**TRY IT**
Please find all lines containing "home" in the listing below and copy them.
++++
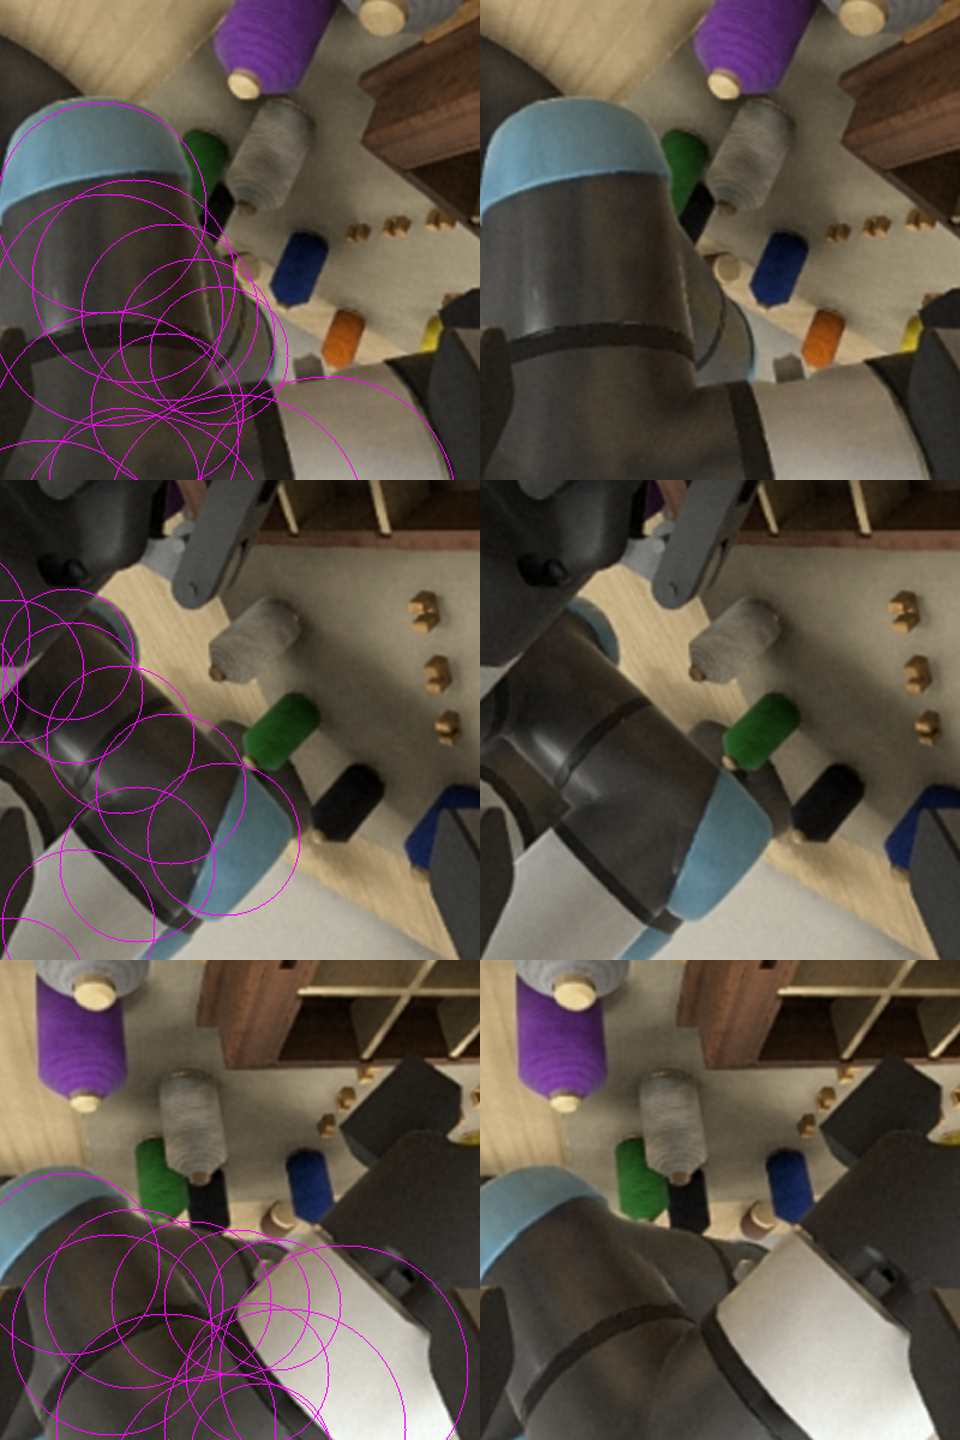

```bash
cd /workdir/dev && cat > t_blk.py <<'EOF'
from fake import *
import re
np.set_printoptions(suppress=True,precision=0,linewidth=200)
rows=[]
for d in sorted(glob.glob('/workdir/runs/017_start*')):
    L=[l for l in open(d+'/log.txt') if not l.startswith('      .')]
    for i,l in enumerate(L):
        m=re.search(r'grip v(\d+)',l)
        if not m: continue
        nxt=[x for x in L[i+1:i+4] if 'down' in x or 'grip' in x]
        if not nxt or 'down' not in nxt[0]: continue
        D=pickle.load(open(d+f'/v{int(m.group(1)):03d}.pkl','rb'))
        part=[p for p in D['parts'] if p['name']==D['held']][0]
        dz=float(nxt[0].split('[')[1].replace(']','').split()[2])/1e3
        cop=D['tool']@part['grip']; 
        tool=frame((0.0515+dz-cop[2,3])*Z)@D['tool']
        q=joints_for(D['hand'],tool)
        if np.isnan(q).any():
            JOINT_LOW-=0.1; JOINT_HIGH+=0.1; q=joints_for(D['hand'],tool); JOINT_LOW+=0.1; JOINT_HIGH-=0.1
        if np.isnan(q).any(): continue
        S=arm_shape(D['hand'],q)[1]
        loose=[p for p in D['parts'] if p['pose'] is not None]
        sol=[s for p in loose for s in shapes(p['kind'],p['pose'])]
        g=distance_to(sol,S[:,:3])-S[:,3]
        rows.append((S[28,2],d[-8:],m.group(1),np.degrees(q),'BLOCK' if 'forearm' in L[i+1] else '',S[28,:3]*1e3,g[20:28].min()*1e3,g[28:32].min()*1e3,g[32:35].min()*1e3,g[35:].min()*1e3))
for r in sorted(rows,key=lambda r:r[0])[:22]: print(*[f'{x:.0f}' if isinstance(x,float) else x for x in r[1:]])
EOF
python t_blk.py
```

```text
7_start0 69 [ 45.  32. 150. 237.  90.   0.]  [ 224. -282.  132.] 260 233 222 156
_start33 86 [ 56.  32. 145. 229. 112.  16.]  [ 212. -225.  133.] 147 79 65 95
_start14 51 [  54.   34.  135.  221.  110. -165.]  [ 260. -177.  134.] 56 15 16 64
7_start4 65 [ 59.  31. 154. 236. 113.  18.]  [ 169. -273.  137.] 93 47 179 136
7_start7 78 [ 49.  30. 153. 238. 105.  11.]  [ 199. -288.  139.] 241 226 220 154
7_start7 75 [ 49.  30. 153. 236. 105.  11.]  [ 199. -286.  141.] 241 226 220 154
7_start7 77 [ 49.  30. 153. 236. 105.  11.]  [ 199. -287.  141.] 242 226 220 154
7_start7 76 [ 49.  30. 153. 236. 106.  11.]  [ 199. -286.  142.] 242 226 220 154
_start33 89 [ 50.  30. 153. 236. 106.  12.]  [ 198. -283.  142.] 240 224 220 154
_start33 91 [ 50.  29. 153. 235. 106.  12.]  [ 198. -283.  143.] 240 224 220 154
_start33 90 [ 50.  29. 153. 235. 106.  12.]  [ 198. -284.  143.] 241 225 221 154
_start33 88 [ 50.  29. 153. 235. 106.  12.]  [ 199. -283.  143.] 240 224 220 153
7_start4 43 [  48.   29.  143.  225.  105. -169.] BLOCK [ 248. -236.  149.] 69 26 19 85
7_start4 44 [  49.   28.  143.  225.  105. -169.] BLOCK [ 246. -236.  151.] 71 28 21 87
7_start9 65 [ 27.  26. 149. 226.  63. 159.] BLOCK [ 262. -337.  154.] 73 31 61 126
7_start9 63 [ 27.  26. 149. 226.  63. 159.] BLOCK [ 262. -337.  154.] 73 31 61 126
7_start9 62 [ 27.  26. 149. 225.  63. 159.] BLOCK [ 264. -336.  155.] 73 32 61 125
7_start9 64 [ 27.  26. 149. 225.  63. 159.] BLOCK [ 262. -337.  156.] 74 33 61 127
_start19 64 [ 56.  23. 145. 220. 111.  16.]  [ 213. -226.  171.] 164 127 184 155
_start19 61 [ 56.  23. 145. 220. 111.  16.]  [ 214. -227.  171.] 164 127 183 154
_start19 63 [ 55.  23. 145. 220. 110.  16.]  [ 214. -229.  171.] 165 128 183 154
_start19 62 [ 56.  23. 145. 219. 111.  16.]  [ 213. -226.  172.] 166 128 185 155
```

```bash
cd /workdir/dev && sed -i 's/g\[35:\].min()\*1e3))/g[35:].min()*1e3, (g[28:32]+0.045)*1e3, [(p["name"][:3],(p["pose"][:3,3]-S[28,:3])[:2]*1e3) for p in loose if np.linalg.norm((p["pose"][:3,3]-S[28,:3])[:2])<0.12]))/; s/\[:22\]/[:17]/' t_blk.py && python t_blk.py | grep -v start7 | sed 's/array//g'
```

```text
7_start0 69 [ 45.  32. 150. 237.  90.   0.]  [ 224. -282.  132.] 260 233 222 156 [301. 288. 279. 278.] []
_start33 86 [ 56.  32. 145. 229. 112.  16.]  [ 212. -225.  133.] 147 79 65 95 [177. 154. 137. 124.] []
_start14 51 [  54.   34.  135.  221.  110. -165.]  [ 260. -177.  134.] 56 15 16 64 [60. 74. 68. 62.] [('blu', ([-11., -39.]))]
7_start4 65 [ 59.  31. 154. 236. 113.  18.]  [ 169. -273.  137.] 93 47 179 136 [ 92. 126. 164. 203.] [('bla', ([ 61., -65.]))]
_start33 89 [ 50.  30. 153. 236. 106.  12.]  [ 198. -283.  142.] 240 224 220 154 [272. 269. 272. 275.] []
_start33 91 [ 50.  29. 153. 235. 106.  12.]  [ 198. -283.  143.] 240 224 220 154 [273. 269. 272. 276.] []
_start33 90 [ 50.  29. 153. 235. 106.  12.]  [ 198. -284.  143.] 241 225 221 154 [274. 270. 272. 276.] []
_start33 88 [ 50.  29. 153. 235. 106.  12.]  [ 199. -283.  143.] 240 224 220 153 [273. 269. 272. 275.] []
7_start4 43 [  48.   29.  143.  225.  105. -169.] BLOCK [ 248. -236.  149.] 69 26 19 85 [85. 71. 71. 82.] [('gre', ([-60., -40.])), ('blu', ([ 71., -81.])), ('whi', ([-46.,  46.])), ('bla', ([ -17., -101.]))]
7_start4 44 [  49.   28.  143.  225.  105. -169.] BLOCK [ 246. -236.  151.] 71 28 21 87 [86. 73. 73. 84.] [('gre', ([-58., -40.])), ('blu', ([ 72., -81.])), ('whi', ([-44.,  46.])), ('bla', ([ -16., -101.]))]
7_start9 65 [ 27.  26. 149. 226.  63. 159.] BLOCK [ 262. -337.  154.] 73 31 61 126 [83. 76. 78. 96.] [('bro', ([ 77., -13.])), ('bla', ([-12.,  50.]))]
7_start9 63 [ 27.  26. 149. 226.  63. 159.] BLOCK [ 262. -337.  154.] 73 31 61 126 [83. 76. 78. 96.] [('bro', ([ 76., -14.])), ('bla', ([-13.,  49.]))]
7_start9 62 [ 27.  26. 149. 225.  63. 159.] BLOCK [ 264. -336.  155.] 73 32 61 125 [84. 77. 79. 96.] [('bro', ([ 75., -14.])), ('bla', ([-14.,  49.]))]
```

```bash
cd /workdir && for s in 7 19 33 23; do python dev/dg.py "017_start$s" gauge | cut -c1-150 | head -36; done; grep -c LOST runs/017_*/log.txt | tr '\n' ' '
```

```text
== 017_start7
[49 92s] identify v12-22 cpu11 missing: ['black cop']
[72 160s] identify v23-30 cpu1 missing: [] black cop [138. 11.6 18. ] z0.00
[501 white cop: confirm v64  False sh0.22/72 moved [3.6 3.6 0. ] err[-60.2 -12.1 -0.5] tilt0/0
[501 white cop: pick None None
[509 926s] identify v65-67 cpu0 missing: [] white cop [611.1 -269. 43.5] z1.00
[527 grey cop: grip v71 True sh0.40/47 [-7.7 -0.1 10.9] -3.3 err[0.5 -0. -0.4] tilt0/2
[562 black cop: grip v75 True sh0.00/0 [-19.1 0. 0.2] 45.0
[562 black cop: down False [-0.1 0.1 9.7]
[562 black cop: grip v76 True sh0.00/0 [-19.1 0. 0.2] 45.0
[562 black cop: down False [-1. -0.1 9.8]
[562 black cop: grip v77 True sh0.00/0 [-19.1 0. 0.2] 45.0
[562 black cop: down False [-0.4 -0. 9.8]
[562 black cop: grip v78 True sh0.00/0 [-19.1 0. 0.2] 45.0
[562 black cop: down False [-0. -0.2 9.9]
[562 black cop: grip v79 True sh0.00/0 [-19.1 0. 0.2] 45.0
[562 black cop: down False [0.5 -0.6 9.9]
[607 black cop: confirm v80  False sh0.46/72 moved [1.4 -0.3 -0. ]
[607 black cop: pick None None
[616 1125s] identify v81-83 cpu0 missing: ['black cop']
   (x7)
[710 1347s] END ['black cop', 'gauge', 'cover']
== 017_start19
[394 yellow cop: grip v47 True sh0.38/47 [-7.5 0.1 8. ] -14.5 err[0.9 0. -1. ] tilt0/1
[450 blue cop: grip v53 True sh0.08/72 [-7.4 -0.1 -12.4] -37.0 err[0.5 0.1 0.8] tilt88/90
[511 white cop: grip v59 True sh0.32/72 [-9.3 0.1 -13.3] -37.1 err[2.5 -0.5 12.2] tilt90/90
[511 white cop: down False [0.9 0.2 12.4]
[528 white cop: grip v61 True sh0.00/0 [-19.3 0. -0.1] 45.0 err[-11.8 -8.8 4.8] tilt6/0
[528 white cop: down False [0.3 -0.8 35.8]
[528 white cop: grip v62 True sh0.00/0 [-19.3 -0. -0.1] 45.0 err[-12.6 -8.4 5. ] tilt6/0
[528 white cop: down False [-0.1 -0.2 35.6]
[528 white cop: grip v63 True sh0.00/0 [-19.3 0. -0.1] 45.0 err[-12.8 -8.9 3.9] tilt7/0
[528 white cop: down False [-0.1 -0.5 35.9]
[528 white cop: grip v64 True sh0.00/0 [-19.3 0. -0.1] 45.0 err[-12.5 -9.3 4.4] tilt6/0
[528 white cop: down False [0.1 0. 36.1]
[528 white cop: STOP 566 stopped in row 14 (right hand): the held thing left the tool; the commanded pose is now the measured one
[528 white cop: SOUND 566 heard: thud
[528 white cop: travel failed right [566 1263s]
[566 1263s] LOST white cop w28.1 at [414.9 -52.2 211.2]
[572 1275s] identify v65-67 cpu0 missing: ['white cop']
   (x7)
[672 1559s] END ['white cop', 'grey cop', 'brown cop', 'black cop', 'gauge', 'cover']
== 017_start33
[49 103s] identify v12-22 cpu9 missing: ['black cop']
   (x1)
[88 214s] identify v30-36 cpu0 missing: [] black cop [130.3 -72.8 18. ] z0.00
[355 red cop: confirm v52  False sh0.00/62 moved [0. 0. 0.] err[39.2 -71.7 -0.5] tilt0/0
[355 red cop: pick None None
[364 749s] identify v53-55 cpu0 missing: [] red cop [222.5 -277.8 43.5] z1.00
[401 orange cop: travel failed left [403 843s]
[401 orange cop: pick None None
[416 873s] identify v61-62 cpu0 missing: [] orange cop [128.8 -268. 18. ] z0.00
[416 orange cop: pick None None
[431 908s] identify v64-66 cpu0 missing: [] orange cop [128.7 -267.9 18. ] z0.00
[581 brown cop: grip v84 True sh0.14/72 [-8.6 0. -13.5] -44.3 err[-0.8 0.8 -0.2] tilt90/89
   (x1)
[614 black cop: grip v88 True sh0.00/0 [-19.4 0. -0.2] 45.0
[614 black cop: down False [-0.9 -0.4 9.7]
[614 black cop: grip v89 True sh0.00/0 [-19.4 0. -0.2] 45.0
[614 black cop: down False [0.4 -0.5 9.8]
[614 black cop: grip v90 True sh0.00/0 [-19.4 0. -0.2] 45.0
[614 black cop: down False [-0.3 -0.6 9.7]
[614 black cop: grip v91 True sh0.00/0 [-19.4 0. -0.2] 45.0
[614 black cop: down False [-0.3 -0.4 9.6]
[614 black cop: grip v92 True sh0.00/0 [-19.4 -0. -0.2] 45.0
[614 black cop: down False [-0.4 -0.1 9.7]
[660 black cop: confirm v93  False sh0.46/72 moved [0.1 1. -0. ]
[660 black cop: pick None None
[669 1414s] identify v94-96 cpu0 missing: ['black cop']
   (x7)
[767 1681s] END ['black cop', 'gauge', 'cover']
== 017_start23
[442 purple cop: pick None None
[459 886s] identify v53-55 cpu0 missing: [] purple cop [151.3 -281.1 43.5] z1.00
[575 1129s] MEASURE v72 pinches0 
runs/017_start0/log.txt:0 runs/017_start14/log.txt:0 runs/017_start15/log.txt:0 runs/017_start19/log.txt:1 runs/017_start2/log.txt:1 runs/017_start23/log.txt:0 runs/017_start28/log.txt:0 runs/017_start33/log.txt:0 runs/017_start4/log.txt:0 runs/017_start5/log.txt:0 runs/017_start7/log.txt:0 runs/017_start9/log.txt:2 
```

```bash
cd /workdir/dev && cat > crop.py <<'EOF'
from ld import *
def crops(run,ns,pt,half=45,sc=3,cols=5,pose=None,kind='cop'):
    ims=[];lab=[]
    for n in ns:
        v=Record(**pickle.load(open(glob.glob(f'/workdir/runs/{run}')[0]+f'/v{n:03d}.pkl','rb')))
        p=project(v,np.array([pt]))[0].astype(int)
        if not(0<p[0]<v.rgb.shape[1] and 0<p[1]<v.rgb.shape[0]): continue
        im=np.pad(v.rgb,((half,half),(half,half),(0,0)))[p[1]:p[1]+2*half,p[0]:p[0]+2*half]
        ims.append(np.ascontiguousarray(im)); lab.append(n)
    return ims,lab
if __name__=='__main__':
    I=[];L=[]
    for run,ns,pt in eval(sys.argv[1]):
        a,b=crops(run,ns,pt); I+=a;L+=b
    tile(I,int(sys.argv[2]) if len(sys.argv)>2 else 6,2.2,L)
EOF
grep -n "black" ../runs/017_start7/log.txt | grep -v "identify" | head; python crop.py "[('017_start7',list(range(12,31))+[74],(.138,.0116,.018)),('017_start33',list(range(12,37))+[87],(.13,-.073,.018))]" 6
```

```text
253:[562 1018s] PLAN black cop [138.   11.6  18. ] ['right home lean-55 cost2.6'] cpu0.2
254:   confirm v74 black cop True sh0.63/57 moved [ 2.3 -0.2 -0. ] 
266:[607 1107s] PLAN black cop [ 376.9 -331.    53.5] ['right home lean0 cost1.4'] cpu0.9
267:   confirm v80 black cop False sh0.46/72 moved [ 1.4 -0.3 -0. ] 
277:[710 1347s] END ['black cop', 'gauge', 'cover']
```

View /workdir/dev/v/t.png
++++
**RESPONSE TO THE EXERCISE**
253:[562 1018s] PLAN black cop [138.   11.6  18. ] ['right home lean-55 cost2.6'] cpu0.2
266:[607 1107s] PLAN black cop [ 376.9 -331.    53.5] ['right home lean0 cost1.4'] cpu0.9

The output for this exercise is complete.